Pregnant and wondering how to approach your yoga practice in the early days? There are all sorts of different – and sometimes conflicting – ideas about what we should do in the first 12 weeks. The most important advice I can offer is to listen to your body. In the next nine months you will become more aware than ever of what you need in terms of exercise, diet, emotional support etc. The sooner you can learn to trust in these feelings and act accordingly, the better. You are at the very start of your pregnancy and in the next weeks, hormone levels will alter, your blood supply will increase, your baby will develop all its organs and your uterus will support the growth of the placenta. That is a lot of amazing work for your body to do in a short period of time. So take it easy.
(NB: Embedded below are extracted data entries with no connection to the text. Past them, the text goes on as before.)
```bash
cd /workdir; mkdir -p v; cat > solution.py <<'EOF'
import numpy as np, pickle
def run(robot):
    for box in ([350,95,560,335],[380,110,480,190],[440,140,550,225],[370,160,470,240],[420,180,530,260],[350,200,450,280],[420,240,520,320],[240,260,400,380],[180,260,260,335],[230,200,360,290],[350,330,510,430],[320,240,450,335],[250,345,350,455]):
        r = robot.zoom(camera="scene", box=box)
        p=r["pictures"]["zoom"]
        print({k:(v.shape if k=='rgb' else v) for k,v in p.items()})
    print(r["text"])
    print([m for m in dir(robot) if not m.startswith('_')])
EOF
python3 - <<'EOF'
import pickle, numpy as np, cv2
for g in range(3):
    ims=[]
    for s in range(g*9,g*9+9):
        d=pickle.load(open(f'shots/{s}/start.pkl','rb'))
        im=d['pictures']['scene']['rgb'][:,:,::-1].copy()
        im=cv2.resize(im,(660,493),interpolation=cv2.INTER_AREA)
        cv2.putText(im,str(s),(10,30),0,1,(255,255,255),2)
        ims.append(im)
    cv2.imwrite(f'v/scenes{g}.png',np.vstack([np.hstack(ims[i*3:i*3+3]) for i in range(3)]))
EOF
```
Not practiced yoga before?
Then allow your body to rest for the first few months. There is no need to introduce anything now that you haven’t done before. Many women feel tired and sick in the first trimester and may not feel like doing much. This is fine. If you find that you feel ok and want to exercise, the best “yoga practice” you can do is to take yourself off for long walks. Let the fresh air clear your mind and start to strengthen the legs, preparing your body for carrying your baby.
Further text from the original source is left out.